A writ of administrative mandamus — an appeal to a court to review and reverse the decision of an administrative agency — has been filed by Oceanside Laundry and RDB Builders. They participated in the EquityComp workers’ compensation program — a three-year reinsurance-based, loss-sensitive work comp program — offered up by Applied.

It included a reinsurance participation agreement (RPA).

The California Department of Insurance declared them illegal because there are no rate filings for them. Lara originally agreed with the judge’s decision that the RPAs are illegal. Later — and where the controversy began — he decided to required the companies to pay the rates of a standard policy instead of the higher rates of the EquityComp program.

The change of mind — the companies allege — came after the Menzies meeting and after the controversial campaign donations.

The two companies claim they were lied to by Applied and say they overpaid when a standard workers’ compensation policy would have cost less and done the job. The companies want refunds.
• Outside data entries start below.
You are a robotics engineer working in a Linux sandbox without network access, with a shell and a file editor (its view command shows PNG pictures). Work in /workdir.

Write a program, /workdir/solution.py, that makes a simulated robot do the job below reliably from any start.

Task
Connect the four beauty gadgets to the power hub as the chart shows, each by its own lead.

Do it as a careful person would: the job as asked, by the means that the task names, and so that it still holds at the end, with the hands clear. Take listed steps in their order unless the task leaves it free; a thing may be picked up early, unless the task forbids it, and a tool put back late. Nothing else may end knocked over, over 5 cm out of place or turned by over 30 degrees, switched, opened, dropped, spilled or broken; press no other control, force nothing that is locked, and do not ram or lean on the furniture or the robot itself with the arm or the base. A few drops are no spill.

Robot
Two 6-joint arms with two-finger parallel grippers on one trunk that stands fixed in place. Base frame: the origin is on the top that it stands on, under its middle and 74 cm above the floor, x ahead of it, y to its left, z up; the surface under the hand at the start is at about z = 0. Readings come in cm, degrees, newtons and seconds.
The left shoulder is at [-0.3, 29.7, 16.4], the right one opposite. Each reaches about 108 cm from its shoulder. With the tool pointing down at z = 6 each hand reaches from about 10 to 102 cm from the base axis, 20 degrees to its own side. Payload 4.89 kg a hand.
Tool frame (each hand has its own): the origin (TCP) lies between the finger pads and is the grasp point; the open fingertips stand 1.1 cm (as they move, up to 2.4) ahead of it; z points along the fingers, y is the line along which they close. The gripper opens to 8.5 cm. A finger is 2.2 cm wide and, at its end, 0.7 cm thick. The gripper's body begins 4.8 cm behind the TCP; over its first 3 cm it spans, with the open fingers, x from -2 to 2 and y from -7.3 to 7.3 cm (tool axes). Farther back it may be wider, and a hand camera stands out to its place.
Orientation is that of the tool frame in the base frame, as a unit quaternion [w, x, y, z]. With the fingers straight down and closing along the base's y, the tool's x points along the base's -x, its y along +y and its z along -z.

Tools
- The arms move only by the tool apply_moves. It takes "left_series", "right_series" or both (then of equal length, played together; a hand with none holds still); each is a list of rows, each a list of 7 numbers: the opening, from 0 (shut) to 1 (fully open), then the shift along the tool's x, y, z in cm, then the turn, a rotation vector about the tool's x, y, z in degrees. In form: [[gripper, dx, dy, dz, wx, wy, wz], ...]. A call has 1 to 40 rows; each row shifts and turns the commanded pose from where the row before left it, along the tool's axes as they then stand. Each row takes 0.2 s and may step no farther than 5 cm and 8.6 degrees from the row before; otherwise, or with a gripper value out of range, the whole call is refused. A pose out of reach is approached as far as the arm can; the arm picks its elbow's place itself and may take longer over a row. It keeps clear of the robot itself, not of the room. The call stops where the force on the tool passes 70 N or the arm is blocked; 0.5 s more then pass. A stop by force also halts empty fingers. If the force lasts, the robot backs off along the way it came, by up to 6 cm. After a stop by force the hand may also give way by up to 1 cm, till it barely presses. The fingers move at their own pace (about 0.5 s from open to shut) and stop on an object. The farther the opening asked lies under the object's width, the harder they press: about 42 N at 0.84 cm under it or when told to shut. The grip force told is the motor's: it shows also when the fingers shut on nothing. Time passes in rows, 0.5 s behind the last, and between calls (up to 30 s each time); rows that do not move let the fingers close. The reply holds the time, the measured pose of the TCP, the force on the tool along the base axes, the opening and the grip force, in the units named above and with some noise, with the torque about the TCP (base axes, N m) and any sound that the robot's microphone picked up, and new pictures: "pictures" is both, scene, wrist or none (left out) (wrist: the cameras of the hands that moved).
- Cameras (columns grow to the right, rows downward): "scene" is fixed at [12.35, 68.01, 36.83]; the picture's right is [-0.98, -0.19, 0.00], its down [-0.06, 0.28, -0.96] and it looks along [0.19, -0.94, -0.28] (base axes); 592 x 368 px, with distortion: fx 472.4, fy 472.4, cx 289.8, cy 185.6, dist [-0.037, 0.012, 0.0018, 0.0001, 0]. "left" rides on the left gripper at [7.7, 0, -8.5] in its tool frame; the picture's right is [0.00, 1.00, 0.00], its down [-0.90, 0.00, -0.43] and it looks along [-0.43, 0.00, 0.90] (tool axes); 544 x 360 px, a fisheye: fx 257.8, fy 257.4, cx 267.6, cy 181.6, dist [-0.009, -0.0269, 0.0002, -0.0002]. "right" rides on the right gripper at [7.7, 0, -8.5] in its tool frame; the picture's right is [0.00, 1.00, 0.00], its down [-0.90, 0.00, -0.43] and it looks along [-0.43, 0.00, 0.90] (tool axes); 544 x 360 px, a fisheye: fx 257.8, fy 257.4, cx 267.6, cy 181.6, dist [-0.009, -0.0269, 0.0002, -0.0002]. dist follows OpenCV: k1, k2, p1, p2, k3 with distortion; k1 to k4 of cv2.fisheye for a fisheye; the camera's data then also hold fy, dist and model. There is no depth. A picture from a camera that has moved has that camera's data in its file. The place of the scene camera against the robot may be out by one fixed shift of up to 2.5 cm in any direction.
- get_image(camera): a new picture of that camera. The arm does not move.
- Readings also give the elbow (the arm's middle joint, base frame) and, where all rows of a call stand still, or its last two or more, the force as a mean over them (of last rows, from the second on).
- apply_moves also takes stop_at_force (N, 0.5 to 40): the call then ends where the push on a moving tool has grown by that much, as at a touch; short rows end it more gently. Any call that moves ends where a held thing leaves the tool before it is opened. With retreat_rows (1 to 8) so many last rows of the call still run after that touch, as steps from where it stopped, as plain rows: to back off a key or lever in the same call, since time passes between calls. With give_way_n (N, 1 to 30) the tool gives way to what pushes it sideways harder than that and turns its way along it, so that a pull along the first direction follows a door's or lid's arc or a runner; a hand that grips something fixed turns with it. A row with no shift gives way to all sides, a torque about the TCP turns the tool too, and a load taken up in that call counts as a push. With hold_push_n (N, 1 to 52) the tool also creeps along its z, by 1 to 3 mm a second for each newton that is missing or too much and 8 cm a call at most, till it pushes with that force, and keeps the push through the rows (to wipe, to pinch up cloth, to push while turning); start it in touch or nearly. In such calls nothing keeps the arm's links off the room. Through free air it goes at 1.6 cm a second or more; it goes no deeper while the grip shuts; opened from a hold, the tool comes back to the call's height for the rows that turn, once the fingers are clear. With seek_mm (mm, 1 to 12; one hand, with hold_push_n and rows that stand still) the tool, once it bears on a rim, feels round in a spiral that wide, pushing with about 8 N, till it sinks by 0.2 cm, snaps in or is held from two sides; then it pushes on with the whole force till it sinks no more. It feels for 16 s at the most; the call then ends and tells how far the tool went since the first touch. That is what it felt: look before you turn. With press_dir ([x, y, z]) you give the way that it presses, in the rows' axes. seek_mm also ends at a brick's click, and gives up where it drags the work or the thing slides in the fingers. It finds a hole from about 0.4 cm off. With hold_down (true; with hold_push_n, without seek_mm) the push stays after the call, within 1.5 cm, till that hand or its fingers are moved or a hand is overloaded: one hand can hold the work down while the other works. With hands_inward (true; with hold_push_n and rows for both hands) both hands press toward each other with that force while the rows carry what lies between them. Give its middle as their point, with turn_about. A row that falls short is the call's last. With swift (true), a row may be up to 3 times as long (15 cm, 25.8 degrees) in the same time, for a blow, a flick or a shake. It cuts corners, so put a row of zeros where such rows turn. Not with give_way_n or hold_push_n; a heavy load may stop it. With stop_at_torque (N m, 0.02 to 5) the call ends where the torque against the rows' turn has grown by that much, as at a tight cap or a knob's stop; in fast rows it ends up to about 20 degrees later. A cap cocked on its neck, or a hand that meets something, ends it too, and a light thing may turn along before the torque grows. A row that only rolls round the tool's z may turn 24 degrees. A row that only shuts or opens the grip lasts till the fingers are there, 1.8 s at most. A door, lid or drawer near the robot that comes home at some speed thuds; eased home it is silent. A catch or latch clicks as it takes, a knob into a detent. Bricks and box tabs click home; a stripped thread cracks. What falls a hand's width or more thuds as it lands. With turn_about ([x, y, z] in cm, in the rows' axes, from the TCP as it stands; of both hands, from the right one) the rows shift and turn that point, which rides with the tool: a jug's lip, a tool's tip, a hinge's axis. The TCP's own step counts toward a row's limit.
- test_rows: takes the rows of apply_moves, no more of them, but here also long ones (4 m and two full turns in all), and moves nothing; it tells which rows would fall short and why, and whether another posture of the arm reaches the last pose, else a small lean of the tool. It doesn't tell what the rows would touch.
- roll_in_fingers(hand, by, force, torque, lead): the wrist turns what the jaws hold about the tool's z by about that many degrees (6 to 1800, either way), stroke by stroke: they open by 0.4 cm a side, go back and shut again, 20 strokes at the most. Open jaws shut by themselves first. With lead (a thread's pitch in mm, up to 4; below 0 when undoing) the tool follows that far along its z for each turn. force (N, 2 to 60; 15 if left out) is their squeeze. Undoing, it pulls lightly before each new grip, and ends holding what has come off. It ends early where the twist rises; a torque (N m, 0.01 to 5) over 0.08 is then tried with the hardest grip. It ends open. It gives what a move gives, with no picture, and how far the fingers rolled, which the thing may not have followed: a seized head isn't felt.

Their attorney Larry Lichtenegger said if Lara’s decision — which forces them to pay for a standard policy or whatever Applied says is owed them — is left in place then his clients will be out hundreds of thousands of dollars they shouldn’t have to pay. He also contends it is not proper — and maybe even legal — for a commissioner to do other than what a judge says should be done with its decision.

Applied adamantly contends this shouldn’t be a problem and that it didn’t benefit from Lara’s decision. In fact, Applied’s lawyer says a writ will be filed on the issue. What the writ will be he wouldn’t say.

Lichtenegger’s writ for RDB Builders says, “Petitioners allege that on or about April 17, 2019, the Commissioner received campaign contributions totaling $53,000 from associates of Respondents intended to influence his decisions in matters effecting Respondents ongoing litigation before the Commissioner.”

The California Department of Insurance has no comment and says it can’t comment on ongoing litigation. It did say — though — that it is reviewing the sale of Applied to Menzies.